As his show develops its personality, tone and recurring segments, Mero wants to lean in to the station’s traditions. He said he’d been poking around in Hot 97’s online archives — on-air freestyles and also, perhaps less promisingly, “Smackfest,” a mid-2000s recurring affair that involved contestants slapping each other to win prizes. The promotion was canceled after the station was fined.
For now, he’s content to insert mischief into the room one burst at a time. When Kast One went into the adjoining studio for his live mix, Mero scribbled a sign that read “FCC violation on deck!” in all-caps and flashed it to him. When Barilla offered around gummy bears, Mero asked, “Are they infused?”
He spent much of the downtime between live hits testing out banter with callers, the morning-radio equivalent of a stand-up comedian doing crowd work.
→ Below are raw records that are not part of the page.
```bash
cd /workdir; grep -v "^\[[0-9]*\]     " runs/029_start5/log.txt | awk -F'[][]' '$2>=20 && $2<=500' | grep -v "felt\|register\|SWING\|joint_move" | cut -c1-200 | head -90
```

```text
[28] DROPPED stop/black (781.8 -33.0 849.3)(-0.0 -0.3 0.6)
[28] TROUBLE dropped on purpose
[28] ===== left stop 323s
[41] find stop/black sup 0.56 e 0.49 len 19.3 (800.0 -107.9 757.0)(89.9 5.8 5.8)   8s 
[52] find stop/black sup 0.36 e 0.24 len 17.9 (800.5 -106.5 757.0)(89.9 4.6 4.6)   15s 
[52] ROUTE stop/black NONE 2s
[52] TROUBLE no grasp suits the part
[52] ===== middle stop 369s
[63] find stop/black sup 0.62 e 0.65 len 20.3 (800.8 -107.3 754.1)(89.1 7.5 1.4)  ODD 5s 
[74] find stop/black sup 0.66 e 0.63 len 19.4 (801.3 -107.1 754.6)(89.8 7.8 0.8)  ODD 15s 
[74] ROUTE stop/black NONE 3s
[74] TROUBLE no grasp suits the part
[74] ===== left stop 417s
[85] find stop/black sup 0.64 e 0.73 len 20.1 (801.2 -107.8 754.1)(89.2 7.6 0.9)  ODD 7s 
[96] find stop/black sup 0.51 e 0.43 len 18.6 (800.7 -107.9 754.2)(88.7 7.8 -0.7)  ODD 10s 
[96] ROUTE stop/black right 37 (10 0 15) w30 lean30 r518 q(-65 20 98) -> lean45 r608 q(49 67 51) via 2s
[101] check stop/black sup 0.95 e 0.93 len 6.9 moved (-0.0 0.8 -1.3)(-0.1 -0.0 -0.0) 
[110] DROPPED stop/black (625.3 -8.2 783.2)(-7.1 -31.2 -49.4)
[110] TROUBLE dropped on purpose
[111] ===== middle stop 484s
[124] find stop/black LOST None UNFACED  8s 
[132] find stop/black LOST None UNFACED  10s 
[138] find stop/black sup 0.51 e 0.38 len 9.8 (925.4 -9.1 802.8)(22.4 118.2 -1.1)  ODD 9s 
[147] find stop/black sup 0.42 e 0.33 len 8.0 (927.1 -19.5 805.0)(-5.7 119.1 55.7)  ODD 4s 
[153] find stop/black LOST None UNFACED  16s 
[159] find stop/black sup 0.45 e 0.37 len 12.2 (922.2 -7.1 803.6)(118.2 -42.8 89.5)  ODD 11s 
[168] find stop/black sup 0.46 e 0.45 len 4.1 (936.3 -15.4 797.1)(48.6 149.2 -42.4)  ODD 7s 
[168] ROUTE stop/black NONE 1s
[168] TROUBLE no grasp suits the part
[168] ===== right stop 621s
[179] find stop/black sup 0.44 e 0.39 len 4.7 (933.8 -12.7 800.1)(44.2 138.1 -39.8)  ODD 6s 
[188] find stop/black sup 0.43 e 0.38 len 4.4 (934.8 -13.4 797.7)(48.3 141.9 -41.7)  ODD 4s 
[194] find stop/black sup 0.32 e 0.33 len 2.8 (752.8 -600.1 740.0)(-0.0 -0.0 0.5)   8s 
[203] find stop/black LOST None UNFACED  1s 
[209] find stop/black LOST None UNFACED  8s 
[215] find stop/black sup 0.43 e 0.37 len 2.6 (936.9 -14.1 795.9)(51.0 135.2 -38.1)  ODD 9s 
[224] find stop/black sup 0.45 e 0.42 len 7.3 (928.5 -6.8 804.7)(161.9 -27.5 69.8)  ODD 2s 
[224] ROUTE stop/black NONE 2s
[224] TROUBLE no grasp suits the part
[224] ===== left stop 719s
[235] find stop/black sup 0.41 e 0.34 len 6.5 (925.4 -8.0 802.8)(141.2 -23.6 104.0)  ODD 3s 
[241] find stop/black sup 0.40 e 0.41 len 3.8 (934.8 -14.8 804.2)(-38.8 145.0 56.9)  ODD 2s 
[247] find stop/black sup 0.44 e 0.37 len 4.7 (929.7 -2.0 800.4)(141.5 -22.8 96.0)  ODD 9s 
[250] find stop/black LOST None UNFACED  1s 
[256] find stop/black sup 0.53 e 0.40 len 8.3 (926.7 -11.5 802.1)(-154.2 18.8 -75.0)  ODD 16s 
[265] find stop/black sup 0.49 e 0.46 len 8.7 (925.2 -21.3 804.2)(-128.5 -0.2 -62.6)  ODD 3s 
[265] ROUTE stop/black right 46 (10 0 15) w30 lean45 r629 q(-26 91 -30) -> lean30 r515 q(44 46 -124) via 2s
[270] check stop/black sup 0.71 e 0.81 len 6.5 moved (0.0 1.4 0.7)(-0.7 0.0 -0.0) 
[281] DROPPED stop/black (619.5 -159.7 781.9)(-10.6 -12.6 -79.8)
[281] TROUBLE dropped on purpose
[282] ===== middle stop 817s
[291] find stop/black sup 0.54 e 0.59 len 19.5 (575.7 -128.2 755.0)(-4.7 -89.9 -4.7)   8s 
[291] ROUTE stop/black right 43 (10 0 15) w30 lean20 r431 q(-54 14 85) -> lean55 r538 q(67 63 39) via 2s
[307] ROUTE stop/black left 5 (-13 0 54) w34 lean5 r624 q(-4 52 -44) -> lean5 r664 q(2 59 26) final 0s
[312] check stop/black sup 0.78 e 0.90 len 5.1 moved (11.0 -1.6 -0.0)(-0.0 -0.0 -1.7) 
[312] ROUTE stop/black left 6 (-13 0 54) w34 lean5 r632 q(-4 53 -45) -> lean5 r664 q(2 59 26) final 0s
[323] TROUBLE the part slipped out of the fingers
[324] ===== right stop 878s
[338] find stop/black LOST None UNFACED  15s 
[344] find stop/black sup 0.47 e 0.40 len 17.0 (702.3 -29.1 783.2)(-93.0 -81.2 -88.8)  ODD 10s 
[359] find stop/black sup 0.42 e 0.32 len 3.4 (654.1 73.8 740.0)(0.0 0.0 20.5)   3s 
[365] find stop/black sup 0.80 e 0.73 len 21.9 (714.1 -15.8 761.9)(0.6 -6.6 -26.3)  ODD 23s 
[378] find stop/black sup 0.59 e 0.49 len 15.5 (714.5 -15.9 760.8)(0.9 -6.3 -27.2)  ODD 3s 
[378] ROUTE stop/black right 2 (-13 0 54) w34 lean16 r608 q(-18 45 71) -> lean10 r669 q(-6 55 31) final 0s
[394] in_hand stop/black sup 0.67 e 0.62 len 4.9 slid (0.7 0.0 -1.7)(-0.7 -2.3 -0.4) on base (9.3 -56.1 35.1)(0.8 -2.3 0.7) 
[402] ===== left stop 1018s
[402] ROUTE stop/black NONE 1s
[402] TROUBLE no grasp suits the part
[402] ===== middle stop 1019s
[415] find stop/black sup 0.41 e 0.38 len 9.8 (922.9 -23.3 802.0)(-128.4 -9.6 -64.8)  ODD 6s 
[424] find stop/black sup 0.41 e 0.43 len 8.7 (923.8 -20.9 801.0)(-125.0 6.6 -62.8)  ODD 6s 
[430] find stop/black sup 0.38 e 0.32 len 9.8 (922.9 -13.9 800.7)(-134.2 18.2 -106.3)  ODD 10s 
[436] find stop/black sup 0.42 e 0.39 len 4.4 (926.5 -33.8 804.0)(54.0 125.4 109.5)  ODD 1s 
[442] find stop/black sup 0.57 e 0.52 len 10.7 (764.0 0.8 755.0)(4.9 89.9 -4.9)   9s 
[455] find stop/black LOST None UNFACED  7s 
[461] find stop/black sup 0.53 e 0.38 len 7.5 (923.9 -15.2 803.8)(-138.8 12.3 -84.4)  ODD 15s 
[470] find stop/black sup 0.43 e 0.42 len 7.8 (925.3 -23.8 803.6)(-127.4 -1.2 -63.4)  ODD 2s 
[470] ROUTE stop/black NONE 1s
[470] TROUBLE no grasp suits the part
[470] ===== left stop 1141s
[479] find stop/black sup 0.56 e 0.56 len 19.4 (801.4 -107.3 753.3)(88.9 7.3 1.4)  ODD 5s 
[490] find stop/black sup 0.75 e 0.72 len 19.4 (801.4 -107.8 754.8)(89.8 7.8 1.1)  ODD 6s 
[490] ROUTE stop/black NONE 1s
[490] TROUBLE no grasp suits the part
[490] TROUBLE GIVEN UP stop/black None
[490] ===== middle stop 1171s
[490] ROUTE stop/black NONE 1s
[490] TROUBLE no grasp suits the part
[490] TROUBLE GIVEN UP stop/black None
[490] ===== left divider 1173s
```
It’s a task that demands spontaneity and an at-the-ready capacity for empathy or schadenfreude, whichever might be called for.
He answered each call with gusto: “‘Hot 97 Mornings With Mero’ weekdays 6 to 10 a.m., baby. What’syournamewhereyoucallingfrommmmmm?” Most callers seemed to be from the Bronx. At one point, he played a message left for him by his daughter, Azalea, reminding him to not be late.
“I just drank a Mountain Dew to the neck,” he said around halfway through the four-hour set. He appeared to be getting looser, figuring out where the spots for improvisation were.
“This is the Google of hip-hop radio stations,” he said. “My eyes are no longer bloodshot.”
Jon Caramanica is a pop music critic who hosts “Popcast,” The Times’s music podcast.